Years ago one of my very old friends gave up the Lord’s work in journalism and moved to Washington, D.C., to take a job crafting the clever words that politicians like to hear themselves say. She worked for several elected lawmakers at our nation’s highest levels, and was always amazed.

“You would not believe how dumb they are,” she said with honest but consistent astonishment.

“Sure, I would,” I told her.

The world is full of experts who are paid well to be quoted at length, and are often proved wrong.

For example, I don’t remember anyone predicting the 2016 presidential outcome … or that the Atlanta Falcons would go to the Super Bowl.

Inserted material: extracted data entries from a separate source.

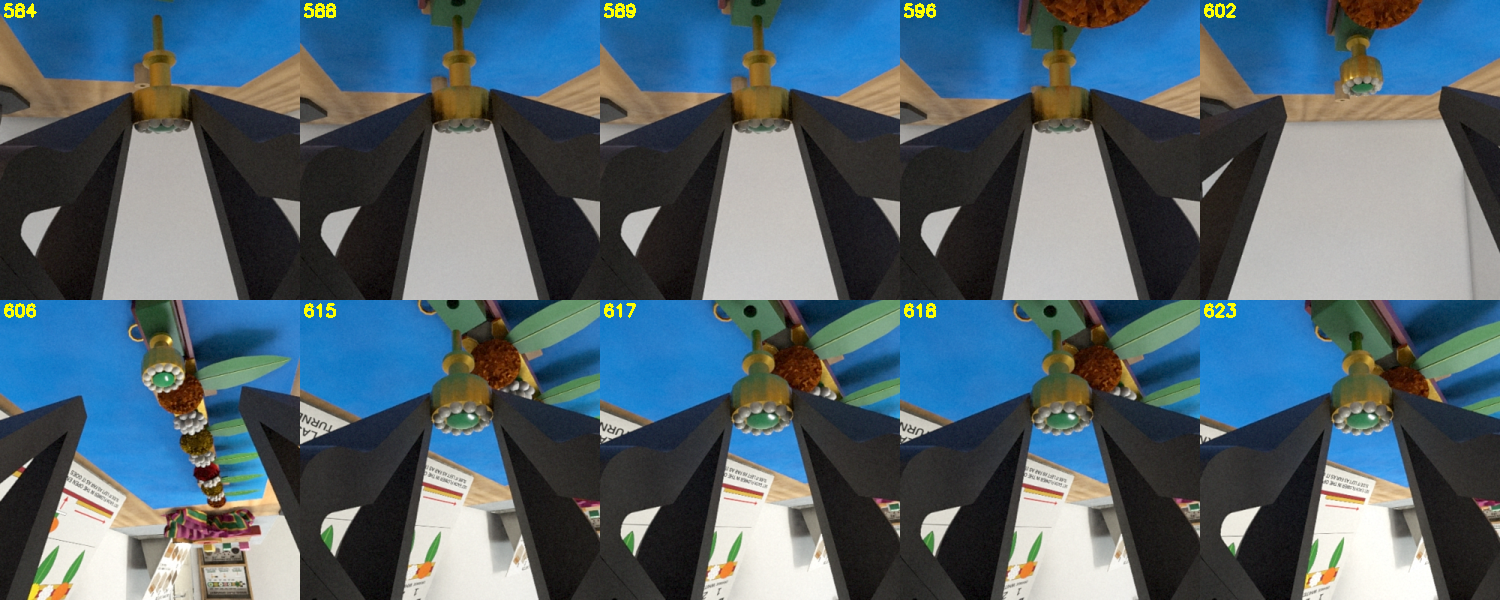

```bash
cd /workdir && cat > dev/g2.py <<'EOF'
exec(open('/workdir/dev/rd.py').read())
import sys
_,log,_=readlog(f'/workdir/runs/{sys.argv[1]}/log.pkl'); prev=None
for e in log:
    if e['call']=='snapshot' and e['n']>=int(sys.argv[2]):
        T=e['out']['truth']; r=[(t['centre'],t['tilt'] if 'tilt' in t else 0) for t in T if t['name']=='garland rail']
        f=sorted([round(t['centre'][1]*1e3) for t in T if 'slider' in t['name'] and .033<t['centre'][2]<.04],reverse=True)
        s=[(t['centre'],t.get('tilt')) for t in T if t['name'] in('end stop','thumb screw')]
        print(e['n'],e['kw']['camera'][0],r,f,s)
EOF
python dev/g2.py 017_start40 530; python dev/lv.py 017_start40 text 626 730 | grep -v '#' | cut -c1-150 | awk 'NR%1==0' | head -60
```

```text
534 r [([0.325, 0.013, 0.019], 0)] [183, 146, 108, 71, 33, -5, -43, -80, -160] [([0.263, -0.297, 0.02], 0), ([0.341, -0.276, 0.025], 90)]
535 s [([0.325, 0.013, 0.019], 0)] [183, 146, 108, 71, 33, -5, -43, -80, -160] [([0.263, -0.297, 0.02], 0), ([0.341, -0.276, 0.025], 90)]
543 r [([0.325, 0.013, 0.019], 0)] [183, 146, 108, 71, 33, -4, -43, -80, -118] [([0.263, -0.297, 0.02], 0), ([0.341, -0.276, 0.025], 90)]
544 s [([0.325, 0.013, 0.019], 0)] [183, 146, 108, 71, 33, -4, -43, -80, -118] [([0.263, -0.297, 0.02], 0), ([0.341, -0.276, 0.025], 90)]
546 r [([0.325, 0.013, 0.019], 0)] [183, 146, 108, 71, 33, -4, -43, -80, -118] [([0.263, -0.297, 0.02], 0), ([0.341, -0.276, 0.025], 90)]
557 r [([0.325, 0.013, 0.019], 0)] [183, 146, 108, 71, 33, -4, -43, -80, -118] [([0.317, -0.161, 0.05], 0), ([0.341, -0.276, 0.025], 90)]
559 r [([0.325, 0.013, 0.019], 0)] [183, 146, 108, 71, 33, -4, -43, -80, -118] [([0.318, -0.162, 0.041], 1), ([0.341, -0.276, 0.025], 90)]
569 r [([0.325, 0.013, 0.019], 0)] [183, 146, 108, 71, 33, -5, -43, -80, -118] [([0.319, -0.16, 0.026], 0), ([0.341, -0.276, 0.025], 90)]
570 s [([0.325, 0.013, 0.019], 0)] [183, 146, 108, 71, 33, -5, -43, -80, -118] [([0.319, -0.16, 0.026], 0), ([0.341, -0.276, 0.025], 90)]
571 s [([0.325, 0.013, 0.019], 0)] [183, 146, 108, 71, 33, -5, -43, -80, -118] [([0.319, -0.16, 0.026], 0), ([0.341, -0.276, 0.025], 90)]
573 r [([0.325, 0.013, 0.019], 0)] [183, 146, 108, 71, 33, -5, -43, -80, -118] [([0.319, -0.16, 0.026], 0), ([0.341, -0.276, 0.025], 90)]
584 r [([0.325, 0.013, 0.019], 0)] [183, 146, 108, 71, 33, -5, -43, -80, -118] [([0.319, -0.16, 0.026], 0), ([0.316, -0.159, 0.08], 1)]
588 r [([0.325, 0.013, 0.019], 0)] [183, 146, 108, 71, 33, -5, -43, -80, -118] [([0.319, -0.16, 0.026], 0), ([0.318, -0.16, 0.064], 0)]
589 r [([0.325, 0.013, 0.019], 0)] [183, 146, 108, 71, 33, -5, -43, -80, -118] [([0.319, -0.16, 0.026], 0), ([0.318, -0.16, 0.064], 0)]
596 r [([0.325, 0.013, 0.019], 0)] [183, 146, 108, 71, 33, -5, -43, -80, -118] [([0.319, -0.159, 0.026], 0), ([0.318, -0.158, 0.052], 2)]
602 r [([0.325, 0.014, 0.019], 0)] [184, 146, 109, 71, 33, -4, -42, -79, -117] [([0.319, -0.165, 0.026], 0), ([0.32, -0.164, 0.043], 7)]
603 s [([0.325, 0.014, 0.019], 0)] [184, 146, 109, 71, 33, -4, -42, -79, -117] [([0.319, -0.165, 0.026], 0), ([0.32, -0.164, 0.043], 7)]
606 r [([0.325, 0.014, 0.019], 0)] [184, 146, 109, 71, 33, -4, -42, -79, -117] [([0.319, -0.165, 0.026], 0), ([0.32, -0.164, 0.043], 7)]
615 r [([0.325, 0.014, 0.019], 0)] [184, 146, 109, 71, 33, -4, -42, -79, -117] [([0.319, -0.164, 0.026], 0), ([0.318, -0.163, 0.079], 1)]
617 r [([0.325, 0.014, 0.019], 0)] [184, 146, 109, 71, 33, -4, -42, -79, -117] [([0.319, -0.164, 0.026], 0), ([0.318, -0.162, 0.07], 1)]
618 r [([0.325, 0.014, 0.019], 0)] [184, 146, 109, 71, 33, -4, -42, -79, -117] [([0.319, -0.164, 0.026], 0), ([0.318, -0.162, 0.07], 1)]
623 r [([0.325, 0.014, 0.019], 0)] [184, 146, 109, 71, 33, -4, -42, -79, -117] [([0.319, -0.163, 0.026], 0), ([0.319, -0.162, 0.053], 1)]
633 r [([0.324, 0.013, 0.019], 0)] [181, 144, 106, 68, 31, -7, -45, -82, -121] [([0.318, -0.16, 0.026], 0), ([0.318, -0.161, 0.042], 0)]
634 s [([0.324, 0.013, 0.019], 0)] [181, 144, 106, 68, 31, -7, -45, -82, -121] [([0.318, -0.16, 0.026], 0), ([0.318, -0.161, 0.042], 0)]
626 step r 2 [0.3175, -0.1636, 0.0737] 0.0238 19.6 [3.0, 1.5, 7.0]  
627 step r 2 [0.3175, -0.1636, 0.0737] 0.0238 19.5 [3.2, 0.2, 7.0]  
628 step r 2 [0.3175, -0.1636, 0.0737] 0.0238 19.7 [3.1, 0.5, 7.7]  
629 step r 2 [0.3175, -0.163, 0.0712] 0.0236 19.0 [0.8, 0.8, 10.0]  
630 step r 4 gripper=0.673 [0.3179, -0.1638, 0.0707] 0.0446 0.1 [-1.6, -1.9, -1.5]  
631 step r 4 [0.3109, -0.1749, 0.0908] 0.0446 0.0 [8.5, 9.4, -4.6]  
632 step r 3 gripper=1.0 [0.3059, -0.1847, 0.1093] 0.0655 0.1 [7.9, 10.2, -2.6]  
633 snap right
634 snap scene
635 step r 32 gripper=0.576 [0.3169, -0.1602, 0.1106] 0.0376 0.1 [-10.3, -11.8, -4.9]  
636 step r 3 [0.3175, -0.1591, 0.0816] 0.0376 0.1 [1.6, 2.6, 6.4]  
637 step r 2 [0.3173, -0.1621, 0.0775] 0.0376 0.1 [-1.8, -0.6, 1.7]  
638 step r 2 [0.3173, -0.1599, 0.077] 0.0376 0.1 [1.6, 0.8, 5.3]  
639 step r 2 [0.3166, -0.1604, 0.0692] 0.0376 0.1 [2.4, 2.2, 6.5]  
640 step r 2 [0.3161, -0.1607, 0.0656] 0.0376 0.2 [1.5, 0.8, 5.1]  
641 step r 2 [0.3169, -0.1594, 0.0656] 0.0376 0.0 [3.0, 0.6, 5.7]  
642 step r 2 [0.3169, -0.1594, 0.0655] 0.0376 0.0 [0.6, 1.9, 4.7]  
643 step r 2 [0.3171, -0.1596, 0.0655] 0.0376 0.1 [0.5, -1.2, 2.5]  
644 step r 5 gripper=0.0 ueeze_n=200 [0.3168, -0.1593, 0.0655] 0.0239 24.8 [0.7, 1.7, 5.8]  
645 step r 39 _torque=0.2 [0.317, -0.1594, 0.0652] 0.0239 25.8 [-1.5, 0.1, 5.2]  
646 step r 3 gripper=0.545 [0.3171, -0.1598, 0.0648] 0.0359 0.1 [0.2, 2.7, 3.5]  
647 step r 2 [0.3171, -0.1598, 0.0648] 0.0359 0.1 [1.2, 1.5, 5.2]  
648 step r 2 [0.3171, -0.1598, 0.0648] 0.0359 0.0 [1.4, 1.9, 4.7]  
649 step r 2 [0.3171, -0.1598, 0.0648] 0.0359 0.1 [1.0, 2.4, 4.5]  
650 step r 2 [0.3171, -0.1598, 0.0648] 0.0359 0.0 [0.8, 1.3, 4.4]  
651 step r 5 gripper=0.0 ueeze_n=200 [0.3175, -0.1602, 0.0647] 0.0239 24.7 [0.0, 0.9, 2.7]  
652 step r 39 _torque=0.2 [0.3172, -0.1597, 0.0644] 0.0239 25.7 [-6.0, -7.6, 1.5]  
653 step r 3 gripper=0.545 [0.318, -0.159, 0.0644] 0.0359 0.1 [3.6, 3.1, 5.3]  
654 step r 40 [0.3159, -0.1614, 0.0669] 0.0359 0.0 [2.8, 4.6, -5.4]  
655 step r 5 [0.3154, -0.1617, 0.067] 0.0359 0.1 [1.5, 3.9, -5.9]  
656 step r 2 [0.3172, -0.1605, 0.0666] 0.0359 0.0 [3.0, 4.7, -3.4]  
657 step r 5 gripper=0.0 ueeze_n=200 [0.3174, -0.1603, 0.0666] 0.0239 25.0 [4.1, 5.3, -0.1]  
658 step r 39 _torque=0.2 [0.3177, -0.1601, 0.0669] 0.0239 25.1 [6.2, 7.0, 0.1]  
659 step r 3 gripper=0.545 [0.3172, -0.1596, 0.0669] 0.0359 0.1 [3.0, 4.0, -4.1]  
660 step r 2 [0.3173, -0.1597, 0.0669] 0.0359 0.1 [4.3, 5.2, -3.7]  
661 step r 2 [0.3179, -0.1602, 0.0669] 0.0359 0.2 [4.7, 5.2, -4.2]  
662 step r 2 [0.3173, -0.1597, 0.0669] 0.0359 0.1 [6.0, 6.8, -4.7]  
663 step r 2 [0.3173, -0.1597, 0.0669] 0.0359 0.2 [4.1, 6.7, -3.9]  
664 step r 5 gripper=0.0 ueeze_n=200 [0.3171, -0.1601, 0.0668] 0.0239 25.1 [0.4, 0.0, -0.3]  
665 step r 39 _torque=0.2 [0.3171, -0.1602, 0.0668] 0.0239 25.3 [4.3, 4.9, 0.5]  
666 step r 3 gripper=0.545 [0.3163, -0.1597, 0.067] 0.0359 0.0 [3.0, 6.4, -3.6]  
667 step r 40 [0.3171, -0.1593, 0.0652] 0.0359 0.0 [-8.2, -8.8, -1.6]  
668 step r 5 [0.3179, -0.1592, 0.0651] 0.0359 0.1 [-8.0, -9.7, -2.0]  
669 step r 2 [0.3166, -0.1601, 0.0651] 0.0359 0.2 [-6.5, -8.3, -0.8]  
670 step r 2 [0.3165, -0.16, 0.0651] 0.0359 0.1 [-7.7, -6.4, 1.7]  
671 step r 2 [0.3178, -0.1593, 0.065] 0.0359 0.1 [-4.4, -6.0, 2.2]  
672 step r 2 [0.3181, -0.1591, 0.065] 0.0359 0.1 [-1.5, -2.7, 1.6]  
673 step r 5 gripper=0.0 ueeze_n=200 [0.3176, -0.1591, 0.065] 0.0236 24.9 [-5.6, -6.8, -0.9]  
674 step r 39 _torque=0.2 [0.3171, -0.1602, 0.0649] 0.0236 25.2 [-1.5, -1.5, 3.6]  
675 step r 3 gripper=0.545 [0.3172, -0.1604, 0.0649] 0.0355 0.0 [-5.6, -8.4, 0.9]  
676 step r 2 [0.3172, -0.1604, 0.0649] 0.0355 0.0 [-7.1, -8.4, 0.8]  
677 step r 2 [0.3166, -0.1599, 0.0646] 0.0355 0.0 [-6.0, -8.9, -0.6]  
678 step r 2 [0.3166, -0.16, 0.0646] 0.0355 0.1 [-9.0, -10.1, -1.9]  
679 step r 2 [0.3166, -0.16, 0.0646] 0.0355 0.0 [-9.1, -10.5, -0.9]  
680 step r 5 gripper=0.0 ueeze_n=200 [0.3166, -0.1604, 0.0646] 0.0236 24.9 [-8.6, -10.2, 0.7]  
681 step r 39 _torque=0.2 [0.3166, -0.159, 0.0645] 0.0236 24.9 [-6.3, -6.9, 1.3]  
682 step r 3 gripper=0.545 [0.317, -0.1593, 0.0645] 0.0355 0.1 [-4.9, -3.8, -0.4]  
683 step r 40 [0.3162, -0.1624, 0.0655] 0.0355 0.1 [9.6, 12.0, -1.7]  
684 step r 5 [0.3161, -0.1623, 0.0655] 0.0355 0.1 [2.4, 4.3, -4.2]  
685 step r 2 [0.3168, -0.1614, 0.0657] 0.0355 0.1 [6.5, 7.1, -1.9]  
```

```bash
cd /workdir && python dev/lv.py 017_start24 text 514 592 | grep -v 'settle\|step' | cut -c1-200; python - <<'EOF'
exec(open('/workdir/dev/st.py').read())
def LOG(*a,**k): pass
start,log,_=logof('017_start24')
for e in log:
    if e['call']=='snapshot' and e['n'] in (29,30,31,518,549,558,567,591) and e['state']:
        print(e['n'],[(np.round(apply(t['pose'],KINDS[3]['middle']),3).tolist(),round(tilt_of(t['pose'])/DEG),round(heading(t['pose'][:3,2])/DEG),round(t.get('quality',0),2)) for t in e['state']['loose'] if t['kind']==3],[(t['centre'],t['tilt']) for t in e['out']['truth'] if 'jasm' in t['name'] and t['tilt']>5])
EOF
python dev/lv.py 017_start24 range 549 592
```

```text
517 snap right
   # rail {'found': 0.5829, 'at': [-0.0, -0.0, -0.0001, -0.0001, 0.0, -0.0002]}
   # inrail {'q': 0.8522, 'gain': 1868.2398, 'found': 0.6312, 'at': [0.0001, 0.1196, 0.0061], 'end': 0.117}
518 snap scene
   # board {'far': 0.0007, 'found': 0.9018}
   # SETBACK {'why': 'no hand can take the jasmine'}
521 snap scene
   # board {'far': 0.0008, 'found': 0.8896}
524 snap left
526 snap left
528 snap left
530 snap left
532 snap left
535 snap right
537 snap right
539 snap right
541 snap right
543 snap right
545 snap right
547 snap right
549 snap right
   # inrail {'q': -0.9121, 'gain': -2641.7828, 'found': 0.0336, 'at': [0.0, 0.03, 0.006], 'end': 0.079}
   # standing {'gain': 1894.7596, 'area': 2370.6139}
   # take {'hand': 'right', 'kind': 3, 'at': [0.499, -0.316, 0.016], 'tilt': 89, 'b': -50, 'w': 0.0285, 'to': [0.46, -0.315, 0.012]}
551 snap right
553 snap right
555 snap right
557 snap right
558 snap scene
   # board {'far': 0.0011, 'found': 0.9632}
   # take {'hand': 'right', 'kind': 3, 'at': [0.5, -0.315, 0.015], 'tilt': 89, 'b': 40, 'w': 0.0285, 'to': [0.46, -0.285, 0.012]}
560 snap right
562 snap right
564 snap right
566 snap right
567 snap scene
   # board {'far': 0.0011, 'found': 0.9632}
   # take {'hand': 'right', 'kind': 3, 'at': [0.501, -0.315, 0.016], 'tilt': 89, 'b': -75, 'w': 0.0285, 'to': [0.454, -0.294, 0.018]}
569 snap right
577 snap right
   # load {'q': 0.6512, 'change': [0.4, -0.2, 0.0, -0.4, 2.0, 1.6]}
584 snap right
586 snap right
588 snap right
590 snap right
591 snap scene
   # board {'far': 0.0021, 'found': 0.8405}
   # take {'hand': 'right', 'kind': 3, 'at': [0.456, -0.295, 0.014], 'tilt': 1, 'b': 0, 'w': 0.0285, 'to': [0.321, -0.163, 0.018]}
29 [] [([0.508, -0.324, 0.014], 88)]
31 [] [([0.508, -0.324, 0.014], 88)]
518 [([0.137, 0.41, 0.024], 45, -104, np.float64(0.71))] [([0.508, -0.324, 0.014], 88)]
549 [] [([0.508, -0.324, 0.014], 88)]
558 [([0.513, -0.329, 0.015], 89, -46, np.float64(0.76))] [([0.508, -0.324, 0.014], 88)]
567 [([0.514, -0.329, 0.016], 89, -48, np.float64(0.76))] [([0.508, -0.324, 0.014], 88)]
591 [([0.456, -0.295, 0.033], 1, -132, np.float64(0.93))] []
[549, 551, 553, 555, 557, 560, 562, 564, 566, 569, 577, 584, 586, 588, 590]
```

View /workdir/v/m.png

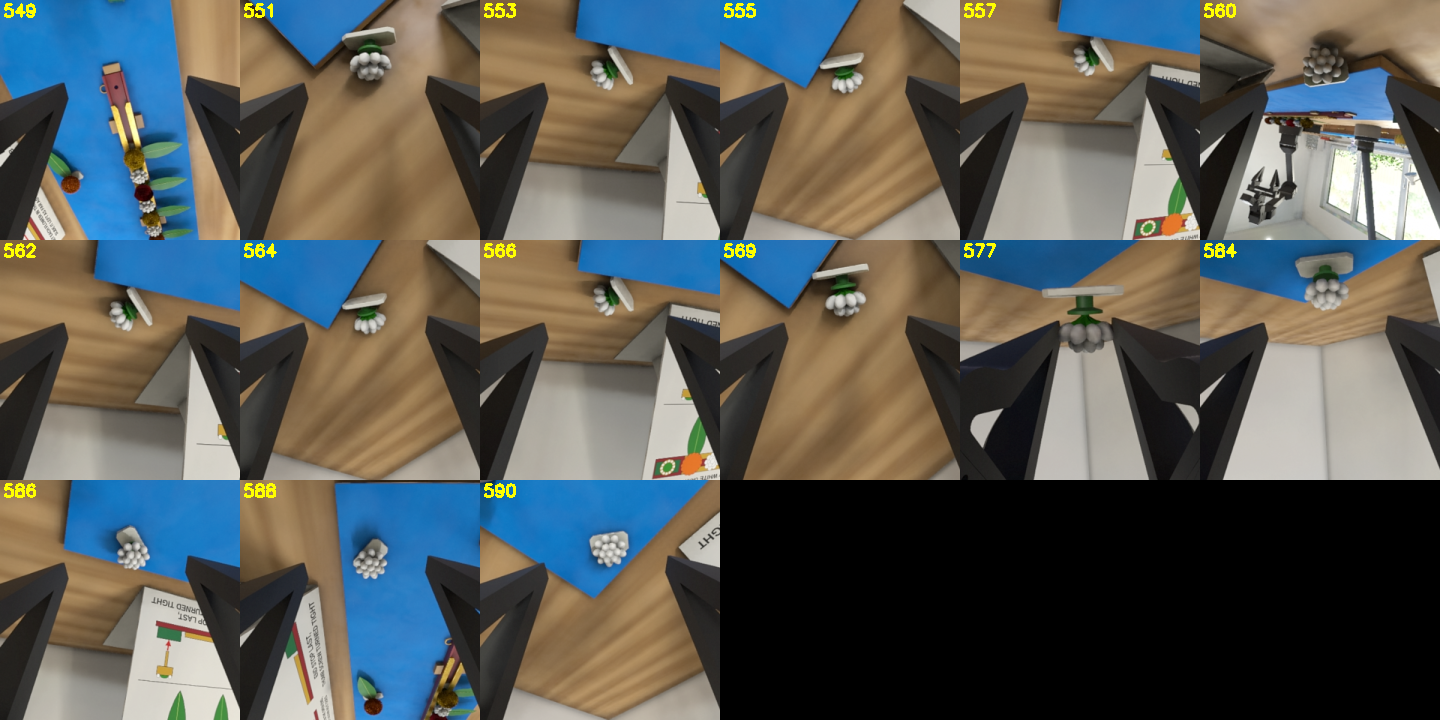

“They’re not that much different from the rest of us,” I told both her and the Prime-Timers. “They just think they are.”

Maybe it’s always been so.

Woodrow Wilson, the former Augustan, liked to tell the story of making a speech after he’d won the White House in 1912.

While addressing the crowd that had gathered, Wilson said he noticed a boy elbowing his way through the larger adults until he emerged right in front of the new president.

“Where is it? Where is it?” the boy demanded, looking around excitedly at the circle of men surrounding the president.

Wilson stopped his speech, smiled and said, “Well, my boy, I guess I’m it.”

“Shucks,” the young man said with disappointment, “I thought it was a dogfight.”